Rivers are significant geomorphological agents, they show an amazing diversity of form and behaviour and transfer water and sediment from the land surface to the oceans. This book examines how river systems respond to environmental change and why this understanding is needed for successful river management. Highly dynamic in nature, river channels adjust and evolve over timescales that range from hours to tens of thousands of years or more, and are found in a wide range of environments.
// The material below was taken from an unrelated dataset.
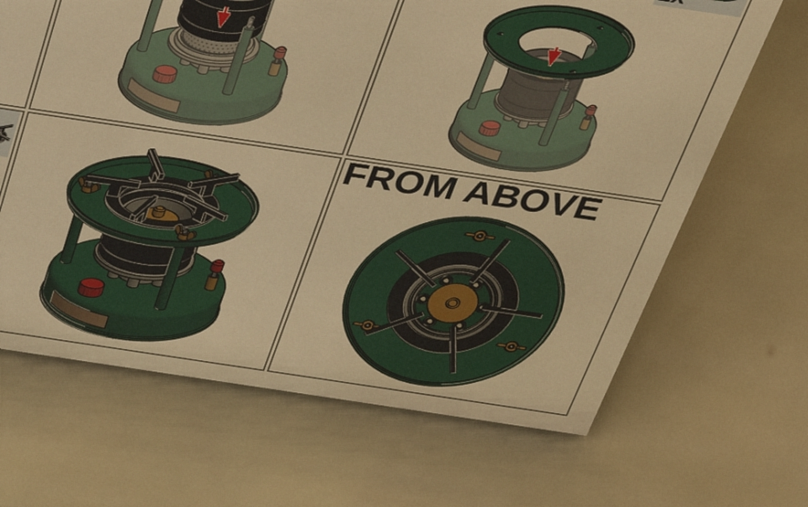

This book provides a comprehensive overview of recent developments in river channel management, clearly illustrating why an understanding of fluvial geomorphology is vital in channel preservation, environmentally sensitive design and the restoration of degraded river channels.
It covers:
flow and sediment regimes: flow generation; flow regimes; sediment sources, transfer and yield
channel processes: flow characteristics; processes of erosion and sediment transport; interactions between flow and the channel boundary; deposition
channel form and behaviour: controls on channel form; channel adjustments; floodplain development; form and behaviour of alluvial and bedrock channels
response to change: how channels have responded to past environmental change; impacts of human activity; reconstructing past changes
river management: the fluvial hydrosystem; environmental degradation; environmentally sensitive engineering techniques; river restoration; the role of the fluvial geomorphologist.
Fundamentals of Fluvial Geomorphology is an indispensable text for undergraduate students. It provides straightforward explanations for important concepts and mathematical formulae, backed up with conceptual diagrams and appropriate examples from around the world to show what they actually mean and why they are important. A colour plate section also shows spectacular examples of fluvial diversity.